Ma confusion dure un moment, je suis oppressé. Puis je renverse la tête en arrière, ferme les yeux et respire profondément ─ inspire-expire… Je me souviens de notre dernière rencontre, jeudi dernier. Orageuse. Marine, très déterminée, avait dit non à tout : à nos vacances en Grèce, à notre projet de vivre ensemble dans mon studio, etc. Je dis notre projet, en fait dans un cas comme dans l’autre il s’agissait de mes propositions qui visiblement ne l’intéressaient pas, elle allait y réfléchir... C’était une autre, tout à fait une autre. Seul un changement profond pouvait inspirer son attitude. Et qu’est-ce qui lui a pris de me donner un tel rendez-vous ? Pourquoi n’a-t-elle pas téléphoné tout simplement ? Le texto est d’autant moins compréhensible que d’habitude c’est chez moi que nous nous rencontrons, pas dans un café, parfois dans le restaurant où nous dînons. Je ne vois qu’une explication : elle veut rompre et pour ça elle préfère un lieu neutre. Bien sûr, la chose est alors plus simple, plus facile. On évite la scène ─ que de toute façon je n’aurais pas faite, ce n’est pas mon genre, pas du tout.
Oui, tout converge vers cette explication. La chose est claire. Plus d’une fois Marine n’était pas disponible, évoquant diverses obligations familiales, peut-être a-t-elle conservé des liens avec un homme qu’elle aime encore. On voit souvent ce genre de situations. Et puis elle est orgueilleuse de sa beauté, évidente, alors que moi je suis pas mal sans plus. Nous sommes juste de la même taille mais les femmes préfèrent généralement les hommes plus grands. Lors de notre première rencontre le coup de foudre avait été de mon côté, pas du sien. Un autre détail me revient, dont je ne comprends la signification qu’aujourd’hui. Depuis quelque temps elle ne portait plus de talons hauts, paraître plus grande que moi devait lui être insupportable. D’ailleurs à plusieurs reprises des hommes lui ont fait des avances en ma présence, et je n’ai pas réagi assez fermement à leur culot ; j’imagine ce que c’était en mon absence. Les rapports de force sont en sa faveur. C’est le chat qui joue avec la souris qu’il vient d’estourbir. Elle a pu aussi rencontrer quelqu’un et je découvre aujourd’hui l’euphémisme de l’expression, qui me paraît terrible. À propos j’en ai sans doute trop fait jeudi soir dernier : il est connu qu’il faut éviter de se mettre en situation de demandeur, alors on déséquilibre la relation. Et céder au caprice d’un pouvoir revient à le renforcer : ensuite il ira plus loin. Un manque de stratégie évident, c’est donner des verges pour se faire fouetter. Il est naturel qu’aujourd’hui je paie l’addition. Salée l’addition.
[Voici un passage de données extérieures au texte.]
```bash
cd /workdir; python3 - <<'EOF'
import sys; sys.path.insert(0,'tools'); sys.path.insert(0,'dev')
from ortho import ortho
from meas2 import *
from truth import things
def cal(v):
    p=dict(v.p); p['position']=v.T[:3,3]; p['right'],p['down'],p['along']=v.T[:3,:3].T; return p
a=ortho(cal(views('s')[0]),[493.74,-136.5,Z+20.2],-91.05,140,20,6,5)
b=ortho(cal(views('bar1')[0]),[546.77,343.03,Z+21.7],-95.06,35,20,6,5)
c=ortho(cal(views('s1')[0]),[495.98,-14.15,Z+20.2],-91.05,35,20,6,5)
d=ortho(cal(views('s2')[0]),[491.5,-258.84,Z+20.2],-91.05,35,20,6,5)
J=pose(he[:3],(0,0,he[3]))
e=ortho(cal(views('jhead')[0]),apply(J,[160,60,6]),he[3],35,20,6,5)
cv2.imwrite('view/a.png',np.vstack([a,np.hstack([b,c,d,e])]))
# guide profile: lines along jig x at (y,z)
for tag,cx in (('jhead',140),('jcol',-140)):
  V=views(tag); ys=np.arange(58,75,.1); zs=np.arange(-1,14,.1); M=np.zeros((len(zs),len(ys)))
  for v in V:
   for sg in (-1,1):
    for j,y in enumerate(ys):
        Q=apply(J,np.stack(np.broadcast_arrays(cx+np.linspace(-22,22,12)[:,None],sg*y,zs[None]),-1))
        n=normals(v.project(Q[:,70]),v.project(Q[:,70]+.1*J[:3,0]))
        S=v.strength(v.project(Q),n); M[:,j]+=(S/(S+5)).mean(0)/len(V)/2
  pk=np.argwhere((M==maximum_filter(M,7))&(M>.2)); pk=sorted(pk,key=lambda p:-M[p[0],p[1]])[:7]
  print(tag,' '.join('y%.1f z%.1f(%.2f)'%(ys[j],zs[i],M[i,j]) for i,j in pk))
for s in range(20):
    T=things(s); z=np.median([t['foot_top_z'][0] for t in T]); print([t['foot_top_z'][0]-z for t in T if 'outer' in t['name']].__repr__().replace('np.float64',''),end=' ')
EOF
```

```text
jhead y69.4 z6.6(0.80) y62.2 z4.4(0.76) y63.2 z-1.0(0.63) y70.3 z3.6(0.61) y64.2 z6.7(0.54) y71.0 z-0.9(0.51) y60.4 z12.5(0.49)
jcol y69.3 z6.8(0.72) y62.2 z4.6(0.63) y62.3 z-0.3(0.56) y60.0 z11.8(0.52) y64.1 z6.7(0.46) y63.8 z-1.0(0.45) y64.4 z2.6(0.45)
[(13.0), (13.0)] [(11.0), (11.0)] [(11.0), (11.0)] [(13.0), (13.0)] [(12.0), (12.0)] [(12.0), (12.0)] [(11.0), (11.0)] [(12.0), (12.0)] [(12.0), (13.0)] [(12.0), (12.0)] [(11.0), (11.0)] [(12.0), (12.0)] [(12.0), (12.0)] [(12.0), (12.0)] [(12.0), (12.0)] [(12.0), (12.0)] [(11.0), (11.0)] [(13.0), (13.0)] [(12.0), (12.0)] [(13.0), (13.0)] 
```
En définitive j’affronte une situation des plus sombres ─ si je me suis souvent moqué de mon patronyme, Lenoir, cette fois il est justifié.
Bon, il ne suffit pas d’épiloguer, de déplorer. Maintenant il faut définir une tactique
pour cette rencontre afin de sauver notre amour. S’il n’y a qu’une chance, il faut la saisir. D’abord rester dans le registre : elle se montre distante, l’être aussi. Comme si de rien n’était. Ensuite ne pas faire profil bas, ne pas capituler. Surtout ne pas craquer. Laisser la débandade de la volonté et de l’intelligence aux gens dépourvus de cervelle, fragiles ─ dépressifs, et compagnie. De toute façon, si dans un premier temps la faiblesse génère l’apitoiement, elle provoque ensuite et durablement le mépris donc l’éloignement. Quand on se laisse traiter comme une merde, on est une merde. Rester digne : on respecte davantage les vaincus qui se sont battus. S’il faut perdre, que ce soit dignement. Ne pas faire non plus profil haut, si je puis dire. Ne pas lui adresser de reproches, par exemple au sujet de ce texto absurde, de son comportement buté jeudi dernier, de ses retards récurrents, de son attitude pour le moins ambiguë il y a un mois environ avec Machin-Chose ─ je n’arrive jamais à me souvenir de son nom ─ qui avait l’art de s’envelopper de mystère et de se faire mousser sans avoir l’air d’y toucher, et son regard disait que je n’étais pour lui qu’un gringalet insignifiant. Ne pas lui demander de m’aimer, cela ne se commande évidemment pas. Une telle attitude serait même contre-productive. Rien de plus lourd, de plus stupide que le forcing. Entre les deux il ne reste qu’une bande où je devrai me cantonner. La voie de la raison, de l’efficacité. Certes ce ne sera pas facile, mais nécessaire. Ma marge de manœuvre est étroite. Très étroite.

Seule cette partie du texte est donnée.